The Effects of Stiffness on the Buckling of Cylinders with Moderate Wall Thickness

• Main Author: Ponsford, Henry Thomas
• Format: Others
• Published: 1953
• Online Access: https://thesis.library.caltech.edu/1674/1/Ponsford_ht_1953.pdf; Ponsford, Henry Thomas (1953) The Effects of Stiffness on the Buckling of Cylinders with Moderate Wall Thickness. Dissertation (Ph.D.), California Institute of Technology. doi:10.7907/JAYX-PF29. https://resolver.caltech.edu/CaltechETD:etd-05082003-160210 <https://resolver.caltech.edu/CaltechETD:etd-05082003-160210>

A series of 25 complete cylinders was tested experimentally to determine the effects of stiffening elements on the buckling of cylinders with moderate wall thickness, and to present a physical basis for an understanding of the mechanism of cylinder buckling. It was found that both axial and circumferential stiffeners spaced at distances comparable to the buckle wave length of the unstiffened cylinder will raise the buckling stress, reduce the wave length, and alter the shape of the buckling waves. It was shown that for cylinders of D/t = 400, the addition of axial stiffening as little as 2% or 3% of the cylinder wall material can raise the buckling stress by 30% over the unstiffened case. The experiments of this study lend support to a theory developed by Donnell and Wan which ascribes the reduction of the buckling stress of a real cylinder below the classical theoretical value to the initial imperfections of construction in the real cylinder. Conversely, the results cast doubt on the validity of the theory which explains the "premature" failure on the basis of external energy disturbances present in the testing laboratory.
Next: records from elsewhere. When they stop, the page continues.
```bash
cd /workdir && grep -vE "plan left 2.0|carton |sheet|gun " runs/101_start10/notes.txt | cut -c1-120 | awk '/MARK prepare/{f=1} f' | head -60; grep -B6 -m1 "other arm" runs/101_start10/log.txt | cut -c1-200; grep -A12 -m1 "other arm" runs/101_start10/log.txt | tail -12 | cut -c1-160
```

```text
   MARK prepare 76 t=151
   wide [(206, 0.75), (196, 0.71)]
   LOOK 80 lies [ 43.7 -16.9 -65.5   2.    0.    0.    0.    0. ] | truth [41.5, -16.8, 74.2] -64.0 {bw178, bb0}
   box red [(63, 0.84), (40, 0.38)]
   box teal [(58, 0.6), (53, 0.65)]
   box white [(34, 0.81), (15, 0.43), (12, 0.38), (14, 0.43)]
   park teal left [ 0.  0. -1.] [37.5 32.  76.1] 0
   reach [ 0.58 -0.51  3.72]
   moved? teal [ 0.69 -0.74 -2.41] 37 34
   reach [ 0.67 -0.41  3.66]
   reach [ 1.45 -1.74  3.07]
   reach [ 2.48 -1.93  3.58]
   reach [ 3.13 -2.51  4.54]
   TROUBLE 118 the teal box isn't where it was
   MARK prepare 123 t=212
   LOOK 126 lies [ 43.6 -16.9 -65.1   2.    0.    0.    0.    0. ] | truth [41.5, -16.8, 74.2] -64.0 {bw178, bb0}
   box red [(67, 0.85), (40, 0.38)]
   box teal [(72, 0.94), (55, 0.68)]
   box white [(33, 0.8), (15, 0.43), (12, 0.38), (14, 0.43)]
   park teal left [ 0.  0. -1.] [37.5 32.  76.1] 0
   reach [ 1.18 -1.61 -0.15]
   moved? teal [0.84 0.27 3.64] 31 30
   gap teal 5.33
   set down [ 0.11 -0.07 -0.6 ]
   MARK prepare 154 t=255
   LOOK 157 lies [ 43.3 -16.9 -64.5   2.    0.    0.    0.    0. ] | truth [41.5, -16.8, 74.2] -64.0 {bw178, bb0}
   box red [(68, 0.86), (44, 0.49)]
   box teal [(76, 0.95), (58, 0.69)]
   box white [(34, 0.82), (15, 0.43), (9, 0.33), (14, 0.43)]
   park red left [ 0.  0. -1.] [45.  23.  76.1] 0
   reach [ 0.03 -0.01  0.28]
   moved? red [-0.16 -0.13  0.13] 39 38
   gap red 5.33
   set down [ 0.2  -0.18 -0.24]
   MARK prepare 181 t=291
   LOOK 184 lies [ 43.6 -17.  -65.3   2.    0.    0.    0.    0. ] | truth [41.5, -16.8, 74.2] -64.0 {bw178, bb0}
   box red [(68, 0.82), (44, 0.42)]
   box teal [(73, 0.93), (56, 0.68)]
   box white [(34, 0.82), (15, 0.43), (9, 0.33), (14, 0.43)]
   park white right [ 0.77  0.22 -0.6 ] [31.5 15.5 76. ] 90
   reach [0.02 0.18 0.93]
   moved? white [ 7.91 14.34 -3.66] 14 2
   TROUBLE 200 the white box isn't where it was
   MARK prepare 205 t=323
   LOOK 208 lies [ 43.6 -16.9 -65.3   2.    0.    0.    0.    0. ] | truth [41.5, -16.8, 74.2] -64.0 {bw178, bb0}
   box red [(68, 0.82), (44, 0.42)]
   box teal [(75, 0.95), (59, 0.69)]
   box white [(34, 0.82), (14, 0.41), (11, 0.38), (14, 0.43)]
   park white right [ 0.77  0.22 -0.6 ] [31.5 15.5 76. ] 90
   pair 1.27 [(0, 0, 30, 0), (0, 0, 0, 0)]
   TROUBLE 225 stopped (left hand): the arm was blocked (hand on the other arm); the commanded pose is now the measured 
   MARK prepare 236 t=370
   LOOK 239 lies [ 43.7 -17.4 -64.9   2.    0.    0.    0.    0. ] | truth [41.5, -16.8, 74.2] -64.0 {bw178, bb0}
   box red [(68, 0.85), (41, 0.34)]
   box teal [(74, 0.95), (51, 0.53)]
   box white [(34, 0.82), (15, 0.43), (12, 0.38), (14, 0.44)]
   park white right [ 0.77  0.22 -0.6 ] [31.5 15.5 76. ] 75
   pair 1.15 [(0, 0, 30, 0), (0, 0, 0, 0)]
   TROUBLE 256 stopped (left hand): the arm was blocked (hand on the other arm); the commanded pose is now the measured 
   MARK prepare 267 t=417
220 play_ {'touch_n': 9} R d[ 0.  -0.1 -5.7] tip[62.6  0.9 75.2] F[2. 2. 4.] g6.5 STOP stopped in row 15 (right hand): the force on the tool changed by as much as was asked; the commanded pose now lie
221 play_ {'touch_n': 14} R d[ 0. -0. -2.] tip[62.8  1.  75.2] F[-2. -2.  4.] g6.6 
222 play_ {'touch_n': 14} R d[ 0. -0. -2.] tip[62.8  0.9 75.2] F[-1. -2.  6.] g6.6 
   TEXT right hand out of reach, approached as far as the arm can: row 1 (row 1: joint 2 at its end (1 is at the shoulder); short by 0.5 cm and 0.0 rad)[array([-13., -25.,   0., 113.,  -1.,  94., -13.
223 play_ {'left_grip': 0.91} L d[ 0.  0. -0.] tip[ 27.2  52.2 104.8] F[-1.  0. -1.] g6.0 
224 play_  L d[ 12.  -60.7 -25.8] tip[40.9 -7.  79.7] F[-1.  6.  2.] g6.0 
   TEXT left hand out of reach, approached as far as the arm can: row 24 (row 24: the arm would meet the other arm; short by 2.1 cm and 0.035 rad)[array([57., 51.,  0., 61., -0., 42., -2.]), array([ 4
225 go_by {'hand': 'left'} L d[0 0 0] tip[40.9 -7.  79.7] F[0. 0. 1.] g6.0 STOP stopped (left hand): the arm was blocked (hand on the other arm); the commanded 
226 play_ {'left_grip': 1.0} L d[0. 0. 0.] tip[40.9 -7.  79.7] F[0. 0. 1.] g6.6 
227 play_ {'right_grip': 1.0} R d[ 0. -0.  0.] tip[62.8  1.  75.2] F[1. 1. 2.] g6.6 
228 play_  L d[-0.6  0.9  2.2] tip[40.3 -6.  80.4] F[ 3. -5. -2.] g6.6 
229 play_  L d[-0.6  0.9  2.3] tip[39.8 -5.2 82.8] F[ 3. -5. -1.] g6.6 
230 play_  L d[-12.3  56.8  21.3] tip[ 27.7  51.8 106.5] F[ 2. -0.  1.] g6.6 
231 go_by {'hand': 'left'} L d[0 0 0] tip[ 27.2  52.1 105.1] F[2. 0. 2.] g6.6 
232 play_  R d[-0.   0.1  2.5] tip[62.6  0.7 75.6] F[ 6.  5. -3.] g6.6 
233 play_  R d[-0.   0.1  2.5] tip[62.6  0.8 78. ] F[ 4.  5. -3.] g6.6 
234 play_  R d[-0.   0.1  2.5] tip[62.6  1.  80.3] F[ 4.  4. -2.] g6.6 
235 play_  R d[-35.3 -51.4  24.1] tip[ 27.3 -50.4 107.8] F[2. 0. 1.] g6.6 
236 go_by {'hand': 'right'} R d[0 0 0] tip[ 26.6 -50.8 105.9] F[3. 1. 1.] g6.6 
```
It was shown that the buckling waves of a reasonably well-made cylinder develop with extreme rapidity without the necessity of a change in cylinder length, and are fully developed in their lateral dimensions throughout the buckling process. Some previous results of Kanemitsu and Nojima which exhibited an essentially different buckling mechanism were explained as the consequence of excessive initial imperfection. A brief study of the vibrations of a cylinder under axial load demonstrated an approximate correlation between the vibration and buckling modes of the cylinder.